I have worked for many collectors, dealers and museums over the years, and had the good fortune to have in my shop an amazing amount of furniture. Over the years I feel that I have developed something of a 6th sense about furniture. How it was made, how it was restored, used, abused, and how it might have failed from some form of design flaw. I find that frequently I know more about the pieces in the first 15 minutes than the owner of the piece who has lived with it for decades.

In addition to this specific insight into furniture, I also find that I have what might be called total recall. By that I mean that I have in my collection over 18,000 slides of antiques which I have taken over the years, all over America and Europe. Once, for example, I was visiting the Smithsonian museum in Washington, D.C. and returned to the room which shows Pilgrim furnishings. Although I had taken photos of that same room years earlier, something about it was different. I took more shots and compared them to the earlier slides when I returned home. They had changed the bannister back chair, replacing it with a reverse bannister back chair. That was the only difference.

One of the local dealers I worked for specialized in high end and high priced European furniture, and for many years provided me with a constant supply of work, all very challenging. I worked on ivory and tortoise shell cabinets, gilt-bronze mounts, complicated locks, marquetry restoration and French polishing. Every time I delivered a finished piece she had something more to give me. One trip she gave me a hexagon top marquetry table with bone inlay. The top was beautiful, but the legs....horrible.

Although the legs seemed original to the top, they were not a good match. Imagine 6 carved cabriole legs with ball and claw feet attached to this marquetry top. As you walked around the table and viewed the legs, there were always several which looked crooked and basically fought with the legs nearby. It was clumsy and awkward from the top down. A very bad design.

I restored the top of the table, waxed the legs and returned the table, after making a drawing of the top design.
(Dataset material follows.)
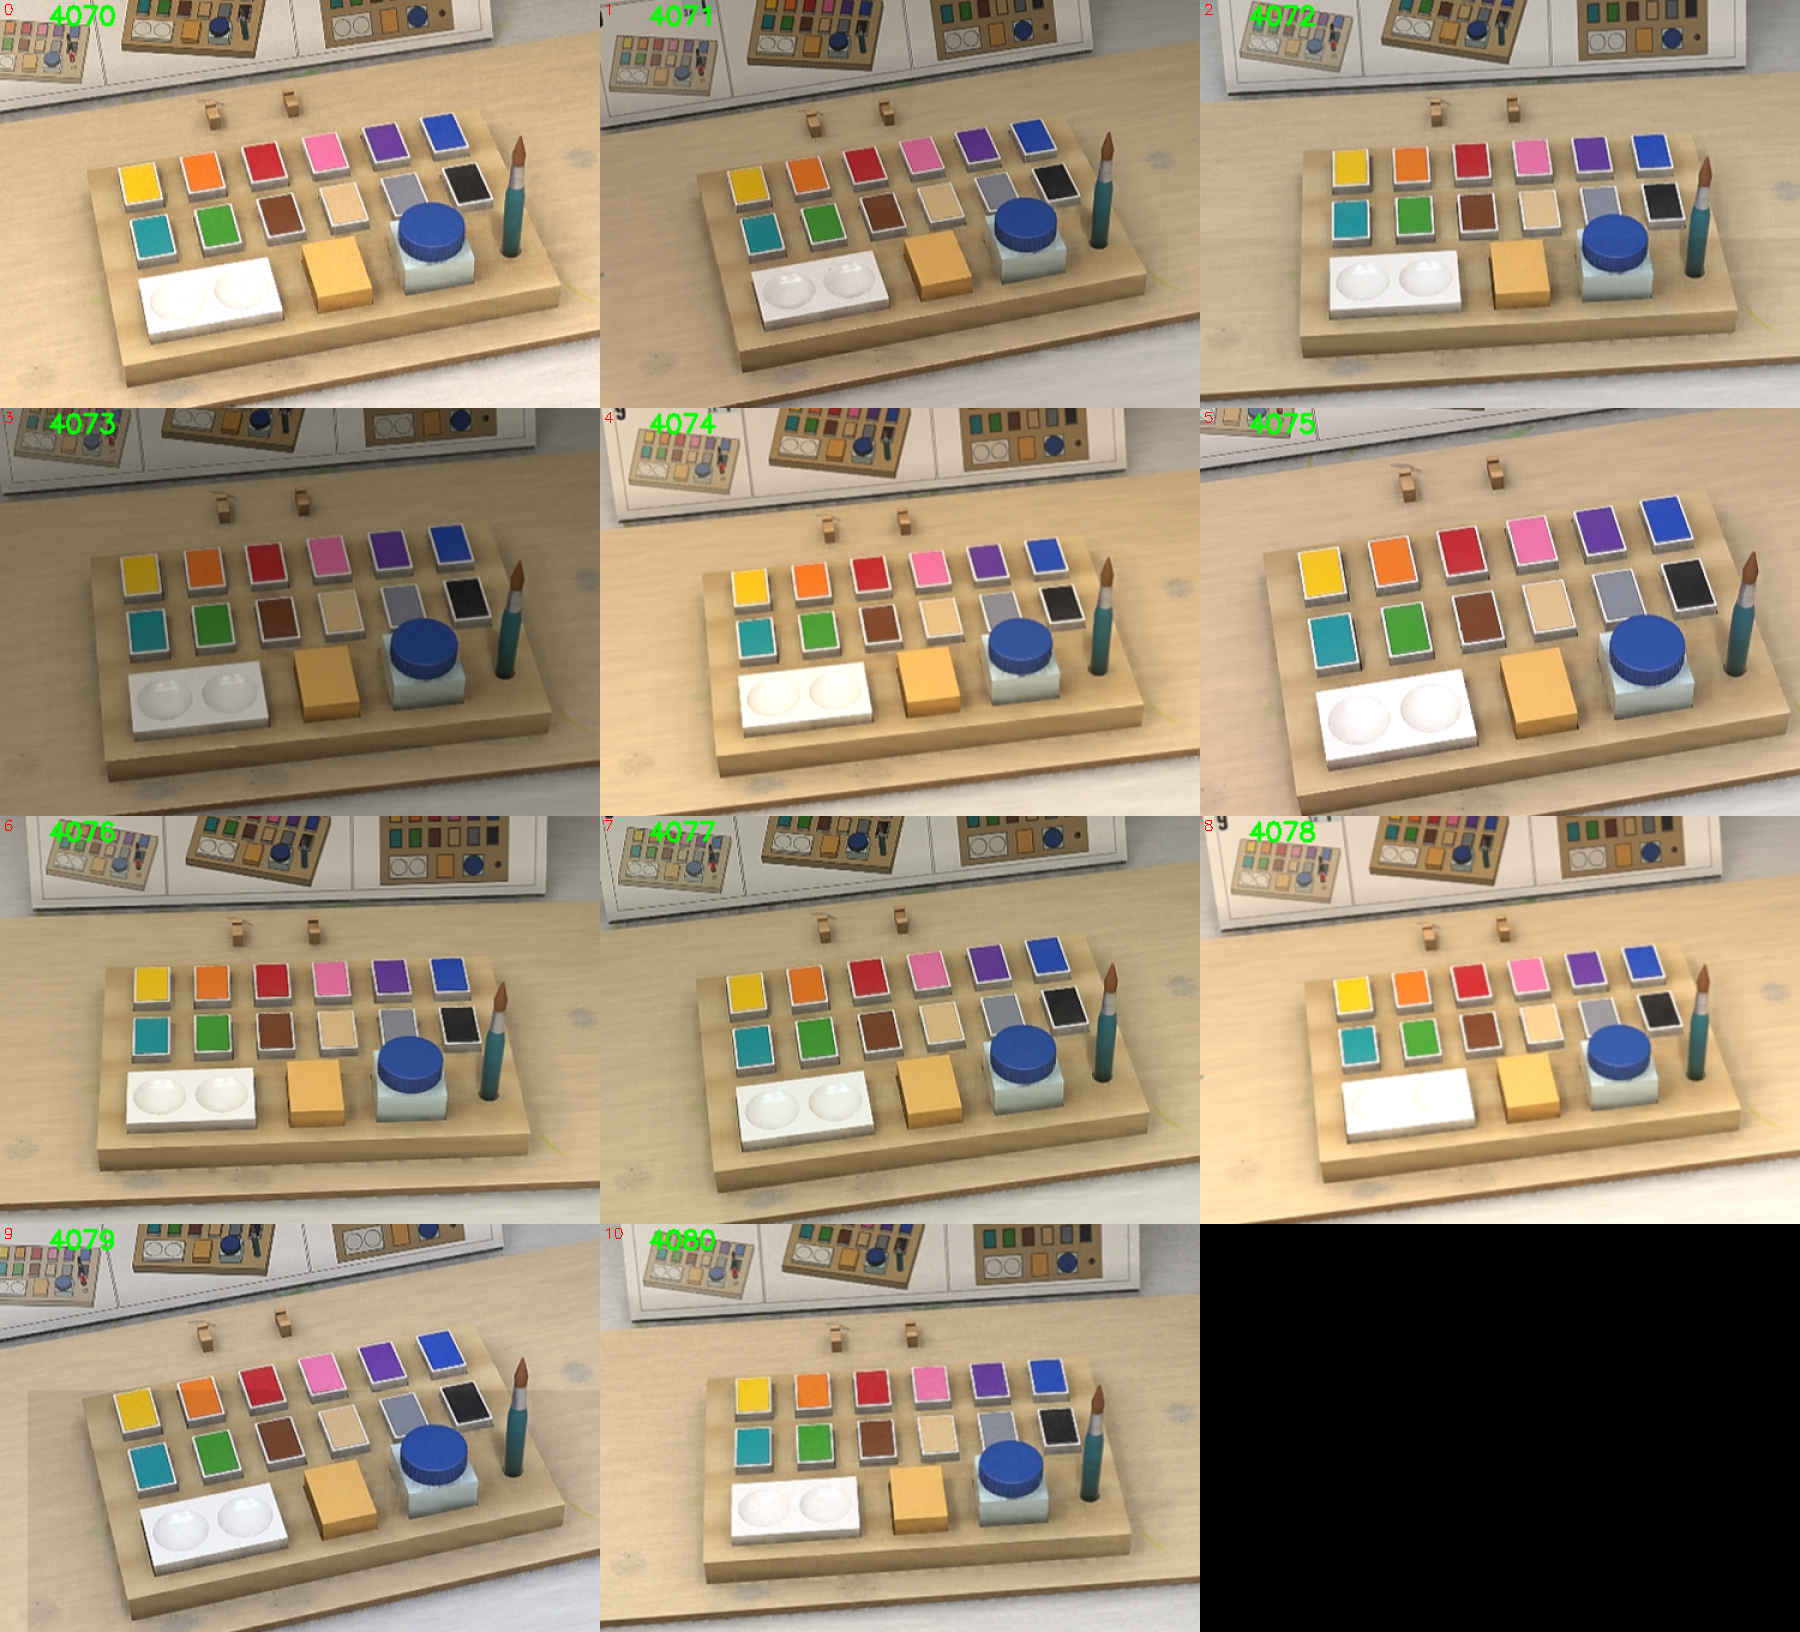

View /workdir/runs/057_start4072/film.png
One feature of the top is the repetition of the four panels around the center. This allowed me to cut out all four panels at one time, saving labor. All the white flowers are bone inlay. The bluebirds are blue tinted sycamore, as is the butterfly in the center.

All the material for the top is sawn veneer, and the background is made of two matched leaves of sawn French walnut. I wanted to suggest in matching the two leaves of the background that the entire top of the table is like the two wings of a fancy butterfly. You have to have quite an imagination to believe that.

Of course, I changed the base completely. I made a solid wood base, veneered on all sides with French walnut, and attached the top with a long bolt through the base structure, just like they would have done in 1820.

For some reason, I really enjoy looking at the photos of the top of this table. I hope you do too.